The expected fall in the annual growth of gross value added (GVA) in “agriculture and allied activities” to 2.7% in the second half of the current fiscal year from 3.9% in the first half is being attributed to a host of factors including crop damage and the lower price realisation. An unfavourable base has also played a part.
“Prolonged artificial suppression of farmgate prices is triggering an economic contagion, with decelerating GDP growth serving as an early indicator of things to come,” Ajay Vir Jhakar, chairperson, Bharat Krishak Samaj, told FE. This could upset a fragile recovery in rural income and consumption.
The nominal growth rate of GVA of agriculture and allied activities is projected at a record low of 0.8%in FY26, down from 10.4% in 2024-25, majorly due to negative food inflation.
The Impact of Negative Food Inflation
Food inflation rose to 10.87% in October, 2024 on year and since then it has plunged to (-) 3.91% in November, 2025, largely driven by base effect and subdued prices of vegetables, cereals, pulses, meat, eggs and spices. Food inflation has remained in the negative zone for the sixth consecutive month in November, 2025.
“The Government interventions have remained agile, balancing demand and supply to largely contain food prices for consumers. Coupled with weak global price signals, agricultural prices in 2025 remained broadly subdued across most cereals, pulses, and oilseeds, limiting farm-gate price realization and value capture by farmers,” Shweta Saini, CEO, Arcus Policy Research, said.
Saini stated as a result, agricultural growth in FY26 appears to be driven more by volume expansion than by price-led gains, underscoring the need to strengthen income-growth pathways for farmers.
The sector is expected to have a GVA growth of 3.1% in FY26, according to the first advance estimates released by the National Statistics Office on Wednesday.
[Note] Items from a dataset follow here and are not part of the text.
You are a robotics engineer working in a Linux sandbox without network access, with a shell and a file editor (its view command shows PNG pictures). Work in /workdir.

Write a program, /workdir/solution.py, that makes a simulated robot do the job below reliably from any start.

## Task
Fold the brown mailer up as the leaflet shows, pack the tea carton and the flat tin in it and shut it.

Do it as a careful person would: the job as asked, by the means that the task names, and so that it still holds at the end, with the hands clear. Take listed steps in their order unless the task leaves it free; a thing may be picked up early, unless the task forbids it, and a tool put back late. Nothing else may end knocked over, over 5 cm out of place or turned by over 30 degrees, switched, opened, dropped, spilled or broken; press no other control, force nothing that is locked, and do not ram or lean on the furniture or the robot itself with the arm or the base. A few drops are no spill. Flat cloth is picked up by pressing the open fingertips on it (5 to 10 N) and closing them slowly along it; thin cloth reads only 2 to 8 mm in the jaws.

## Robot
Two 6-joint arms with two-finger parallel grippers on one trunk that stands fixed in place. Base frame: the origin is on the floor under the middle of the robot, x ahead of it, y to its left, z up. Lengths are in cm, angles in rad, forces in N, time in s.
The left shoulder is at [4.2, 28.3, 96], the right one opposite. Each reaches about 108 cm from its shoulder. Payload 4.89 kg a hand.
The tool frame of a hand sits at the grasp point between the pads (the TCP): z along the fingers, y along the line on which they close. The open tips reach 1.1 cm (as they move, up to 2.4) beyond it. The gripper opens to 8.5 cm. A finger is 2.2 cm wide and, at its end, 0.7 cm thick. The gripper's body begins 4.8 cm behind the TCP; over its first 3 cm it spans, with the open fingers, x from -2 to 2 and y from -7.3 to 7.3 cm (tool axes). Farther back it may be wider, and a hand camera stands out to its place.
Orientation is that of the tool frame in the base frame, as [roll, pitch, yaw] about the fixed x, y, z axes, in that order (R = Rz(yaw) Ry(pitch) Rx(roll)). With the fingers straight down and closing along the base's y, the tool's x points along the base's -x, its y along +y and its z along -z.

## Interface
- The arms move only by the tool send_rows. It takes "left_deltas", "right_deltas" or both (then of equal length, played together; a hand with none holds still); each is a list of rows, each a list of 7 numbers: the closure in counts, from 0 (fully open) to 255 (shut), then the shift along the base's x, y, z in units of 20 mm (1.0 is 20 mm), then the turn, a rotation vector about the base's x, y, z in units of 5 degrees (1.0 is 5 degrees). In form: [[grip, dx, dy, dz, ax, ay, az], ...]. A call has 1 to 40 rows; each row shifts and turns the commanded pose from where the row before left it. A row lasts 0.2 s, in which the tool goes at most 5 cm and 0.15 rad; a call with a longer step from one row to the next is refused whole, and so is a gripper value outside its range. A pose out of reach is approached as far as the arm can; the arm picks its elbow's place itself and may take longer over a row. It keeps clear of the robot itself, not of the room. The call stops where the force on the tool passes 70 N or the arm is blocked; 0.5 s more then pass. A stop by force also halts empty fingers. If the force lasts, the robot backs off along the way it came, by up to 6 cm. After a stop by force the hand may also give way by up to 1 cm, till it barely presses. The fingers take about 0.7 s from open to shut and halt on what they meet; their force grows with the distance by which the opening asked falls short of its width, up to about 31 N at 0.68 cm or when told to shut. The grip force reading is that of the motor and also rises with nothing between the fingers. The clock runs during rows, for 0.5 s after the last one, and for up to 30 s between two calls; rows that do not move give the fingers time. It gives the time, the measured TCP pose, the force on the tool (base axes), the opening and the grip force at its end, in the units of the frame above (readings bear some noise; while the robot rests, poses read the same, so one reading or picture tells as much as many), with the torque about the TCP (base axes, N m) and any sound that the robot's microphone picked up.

The GVA grew 4.6% in FY25 and 2.7% in FY24.
Production Stability and Niti Aayog Projections
Overall crop production conditions have remained broadly stable, barring weather-related disruptions in select commodities such as onions, tomatoes, rice, and tur due to unseasonal rains.
Ramesh Chand, member, Niti Aayog recently stated that agri-sector growth is likely to be close to 4% in FY26. Crops account for roughly 55% of farm-sector GVA, and the livestock sector’s share is 30%.
In the first quarter of FY26, the agri and allied sector GVA growth in nominal terms was 3.2%, a sharp decline from 7.5% in the same quarter of 2024-25.
Ashok Gulati, agricultural-economist has identified factors such high base period growth, excessive and untimely rainfall in some areas damaged crops and food prices collapse, especially veggies for lower projection of agri-growth in the current fiscal. Support by above normal monsoon rains, foodgrain – rice, wheat, pulses and coarse cereal production rose to a record 357.73 million tonne (MT) in 2024-25 crop year (July-June), up from 332.30 million tonnes in 2023-24, according to the agriculture ministry.
Correspondingly, In 2024-25, the horticulture production which includes fruits and vegetables, increased by 4% to 369.05 MT, up from 354.74 MT in 2023-24.
The crop outlook for 2025-26 is also looking promising with robust sowing in both kharif and rabi seasons.
According to a Crisil analysis, the prices of key vegetables – tomato, onion and potato – during most of part of 2025 ruled way below the 2024 level because of the sharp rise in production induced by higher price realisation in 2024.
Pushan Sharma, Director-Crisil Intelligence had earlier stated that in the current rabi season 2025, the prices of key vegetables such as onion, potato and tomato declined ~38%, ~34% and ~24% on-year, respectively.